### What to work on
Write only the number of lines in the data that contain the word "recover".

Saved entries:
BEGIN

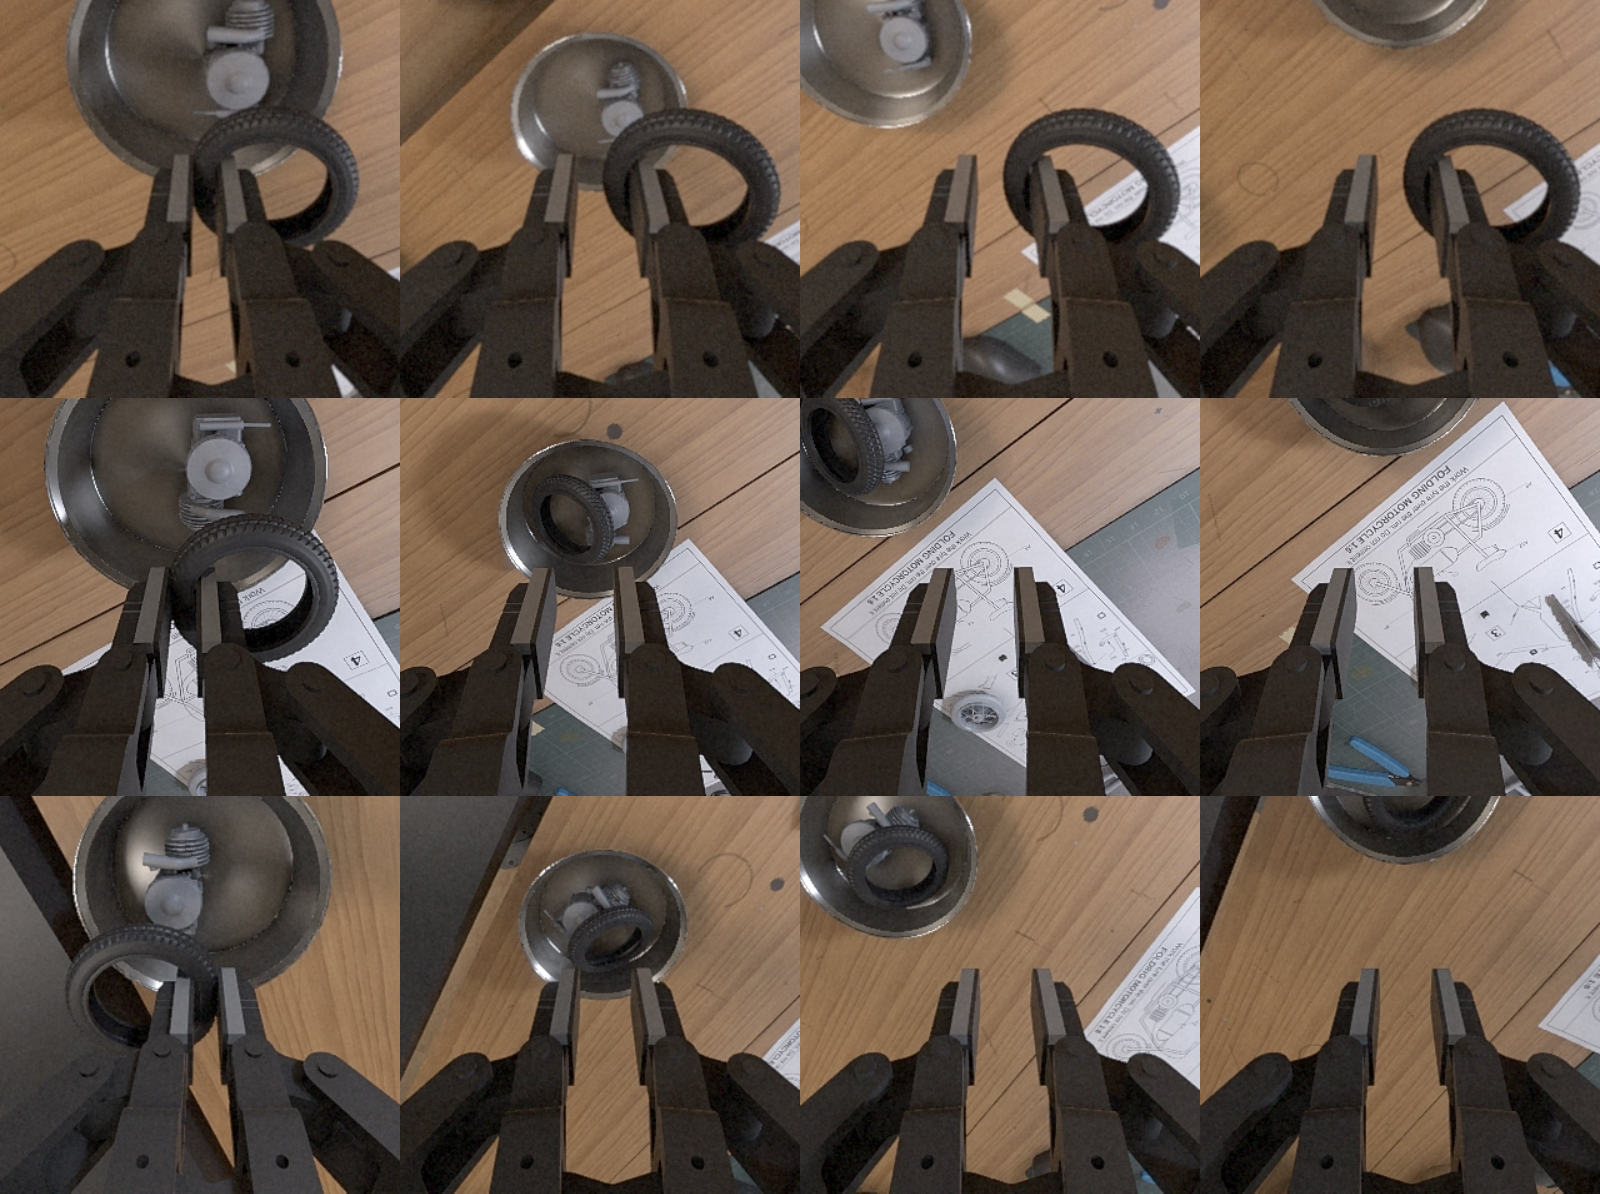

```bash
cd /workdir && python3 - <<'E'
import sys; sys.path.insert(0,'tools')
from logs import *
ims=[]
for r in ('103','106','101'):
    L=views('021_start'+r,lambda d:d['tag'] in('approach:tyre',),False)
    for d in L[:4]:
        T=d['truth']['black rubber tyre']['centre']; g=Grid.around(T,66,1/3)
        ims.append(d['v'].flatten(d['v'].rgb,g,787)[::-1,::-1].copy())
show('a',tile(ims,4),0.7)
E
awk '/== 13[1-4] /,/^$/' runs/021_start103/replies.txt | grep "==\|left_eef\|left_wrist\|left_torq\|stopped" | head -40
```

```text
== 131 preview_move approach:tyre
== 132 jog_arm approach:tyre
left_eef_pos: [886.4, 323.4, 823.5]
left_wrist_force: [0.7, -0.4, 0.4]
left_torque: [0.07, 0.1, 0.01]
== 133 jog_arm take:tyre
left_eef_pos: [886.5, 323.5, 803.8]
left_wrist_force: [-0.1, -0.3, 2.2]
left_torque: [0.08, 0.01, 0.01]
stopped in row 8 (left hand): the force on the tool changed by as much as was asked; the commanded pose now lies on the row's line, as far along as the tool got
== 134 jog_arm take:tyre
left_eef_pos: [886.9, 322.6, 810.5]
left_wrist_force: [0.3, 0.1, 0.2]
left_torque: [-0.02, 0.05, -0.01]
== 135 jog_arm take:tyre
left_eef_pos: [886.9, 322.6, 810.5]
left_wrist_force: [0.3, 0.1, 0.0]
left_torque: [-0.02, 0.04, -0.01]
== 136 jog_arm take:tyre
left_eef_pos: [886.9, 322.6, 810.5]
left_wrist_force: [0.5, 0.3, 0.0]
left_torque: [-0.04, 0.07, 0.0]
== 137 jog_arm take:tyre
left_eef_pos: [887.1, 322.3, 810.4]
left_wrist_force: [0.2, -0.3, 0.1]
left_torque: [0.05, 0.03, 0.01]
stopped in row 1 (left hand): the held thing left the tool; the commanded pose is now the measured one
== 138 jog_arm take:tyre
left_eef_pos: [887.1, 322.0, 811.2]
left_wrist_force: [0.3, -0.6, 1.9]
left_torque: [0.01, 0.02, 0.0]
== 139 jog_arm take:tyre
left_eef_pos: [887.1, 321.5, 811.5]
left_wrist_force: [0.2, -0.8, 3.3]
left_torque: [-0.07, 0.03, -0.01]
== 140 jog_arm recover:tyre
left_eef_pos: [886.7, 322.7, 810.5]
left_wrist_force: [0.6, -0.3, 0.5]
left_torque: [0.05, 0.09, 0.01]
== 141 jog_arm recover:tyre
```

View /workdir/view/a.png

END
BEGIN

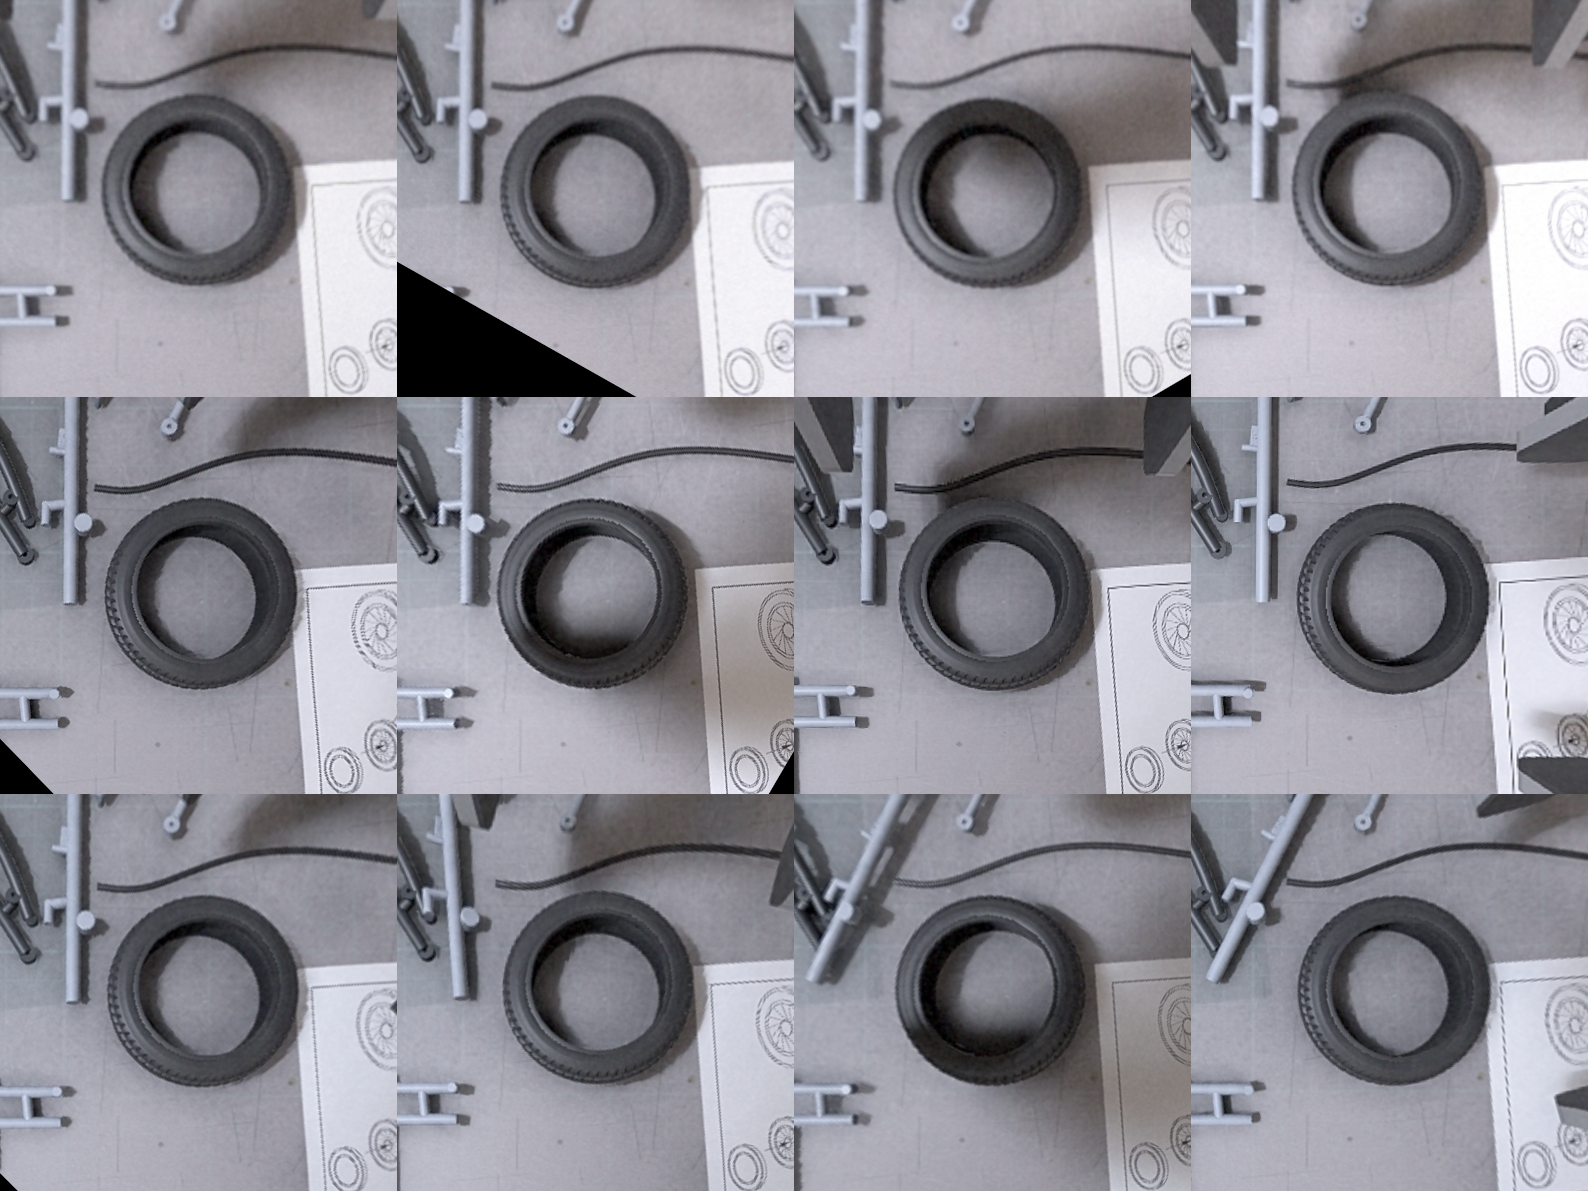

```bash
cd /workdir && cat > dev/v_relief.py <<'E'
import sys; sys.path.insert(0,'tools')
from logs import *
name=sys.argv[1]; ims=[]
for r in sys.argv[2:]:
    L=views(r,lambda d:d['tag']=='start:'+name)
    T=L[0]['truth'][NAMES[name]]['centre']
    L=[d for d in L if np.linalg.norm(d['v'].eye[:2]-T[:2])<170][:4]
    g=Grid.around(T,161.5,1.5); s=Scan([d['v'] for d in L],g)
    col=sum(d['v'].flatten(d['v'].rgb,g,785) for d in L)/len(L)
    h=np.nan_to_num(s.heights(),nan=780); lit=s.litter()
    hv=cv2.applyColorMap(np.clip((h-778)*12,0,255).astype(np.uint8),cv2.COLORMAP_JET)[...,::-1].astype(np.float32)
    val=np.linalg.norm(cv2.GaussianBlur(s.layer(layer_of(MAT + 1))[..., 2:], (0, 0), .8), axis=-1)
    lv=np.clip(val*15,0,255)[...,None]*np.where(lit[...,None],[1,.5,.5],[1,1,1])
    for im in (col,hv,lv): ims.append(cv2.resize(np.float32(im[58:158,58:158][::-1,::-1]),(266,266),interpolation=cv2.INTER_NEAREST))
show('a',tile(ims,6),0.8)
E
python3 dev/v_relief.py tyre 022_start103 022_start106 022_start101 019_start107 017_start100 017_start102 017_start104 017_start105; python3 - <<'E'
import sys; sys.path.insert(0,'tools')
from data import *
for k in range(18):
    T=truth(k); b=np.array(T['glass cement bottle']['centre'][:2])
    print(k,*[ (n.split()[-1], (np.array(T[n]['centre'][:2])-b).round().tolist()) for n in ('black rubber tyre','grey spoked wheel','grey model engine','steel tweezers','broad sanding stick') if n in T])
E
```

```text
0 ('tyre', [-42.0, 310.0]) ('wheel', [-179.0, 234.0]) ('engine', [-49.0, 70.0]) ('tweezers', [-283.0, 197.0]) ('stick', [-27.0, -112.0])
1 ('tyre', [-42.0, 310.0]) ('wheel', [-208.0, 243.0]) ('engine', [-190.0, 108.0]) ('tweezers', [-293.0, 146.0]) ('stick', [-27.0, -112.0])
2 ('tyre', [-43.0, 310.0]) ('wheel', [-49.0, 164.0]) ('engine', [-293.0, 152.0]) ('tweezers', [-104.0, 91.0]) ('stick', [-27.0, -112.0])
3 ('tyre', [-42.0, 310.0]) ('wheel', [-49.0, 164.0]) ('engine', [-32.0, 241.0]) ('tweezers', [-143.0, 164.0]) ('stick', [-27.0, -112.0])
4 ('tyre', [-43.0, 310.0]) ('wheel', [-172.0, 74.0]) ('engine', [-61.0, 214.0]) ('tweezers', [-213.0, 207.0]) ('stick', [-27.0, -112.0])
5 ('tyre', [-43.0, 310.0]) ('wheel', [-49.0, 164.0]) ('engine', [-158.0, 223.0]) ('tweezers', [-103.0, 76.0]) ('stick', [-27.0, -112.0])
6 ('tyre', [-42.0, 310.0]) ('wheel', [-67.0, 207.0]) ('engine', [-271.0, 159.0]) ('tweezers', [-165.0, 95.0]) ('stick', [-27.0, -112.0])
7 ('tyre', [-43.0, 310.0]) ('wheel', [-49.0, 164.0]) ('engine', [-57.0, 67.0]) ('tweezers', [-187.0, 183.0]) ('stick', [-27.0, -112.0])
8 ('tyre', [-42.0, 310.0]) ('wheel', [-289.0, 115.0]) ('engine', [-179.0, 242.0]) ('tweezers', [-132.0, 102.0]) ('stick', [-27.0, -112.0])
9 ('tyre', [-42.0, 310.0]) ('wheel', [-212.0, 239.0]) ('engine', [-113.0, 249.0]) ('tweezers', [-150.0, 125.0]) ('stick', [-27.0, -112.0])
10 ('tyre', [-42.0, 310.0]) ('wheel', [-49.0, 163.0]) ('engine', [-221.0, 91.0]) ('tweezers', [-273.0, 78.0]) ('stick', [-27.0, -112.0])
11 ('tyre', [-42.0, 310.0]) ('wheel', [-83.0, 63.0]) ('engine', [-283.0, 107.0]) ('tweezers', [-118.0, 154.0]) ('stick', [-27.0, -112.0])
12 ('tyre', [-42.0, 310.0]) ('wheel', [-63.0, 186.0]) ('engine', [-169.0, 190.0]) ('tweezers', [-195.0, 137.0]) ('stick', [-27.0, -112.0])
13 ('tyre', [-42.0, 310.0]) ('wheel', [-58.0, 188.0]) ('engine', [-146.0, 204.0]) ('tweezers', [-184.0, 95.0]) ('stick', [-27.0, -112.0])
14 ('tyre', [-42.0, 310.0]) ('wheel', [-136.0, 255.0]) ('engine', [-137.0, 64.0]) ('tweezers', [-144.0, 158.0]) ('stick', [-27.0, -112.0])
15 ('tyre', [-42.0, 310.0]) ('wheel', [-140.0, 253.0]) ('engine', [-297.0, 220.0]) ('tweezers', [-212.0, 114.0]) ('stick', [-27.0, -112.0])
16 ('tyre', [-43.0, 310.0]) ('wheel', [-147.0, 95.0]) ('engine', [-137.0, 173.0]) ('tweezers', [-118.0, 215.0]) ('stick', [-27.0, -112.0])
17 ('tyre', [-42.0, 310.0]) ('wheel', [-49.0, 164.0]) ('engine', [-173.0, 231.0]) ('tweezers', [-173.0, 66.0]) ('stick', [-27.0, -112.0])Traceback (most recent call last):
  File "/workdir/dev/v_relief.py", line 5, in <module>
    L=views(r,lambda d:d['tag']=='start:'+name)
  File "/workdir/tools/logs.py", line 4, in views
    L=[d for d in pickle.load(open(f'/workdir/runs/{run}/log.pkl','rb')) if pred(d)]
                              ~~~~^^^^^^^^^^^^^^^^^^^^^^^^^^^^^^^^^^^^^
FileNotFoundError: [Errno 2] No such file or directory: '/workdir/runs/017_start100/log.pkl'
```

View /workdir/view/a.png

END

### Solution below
2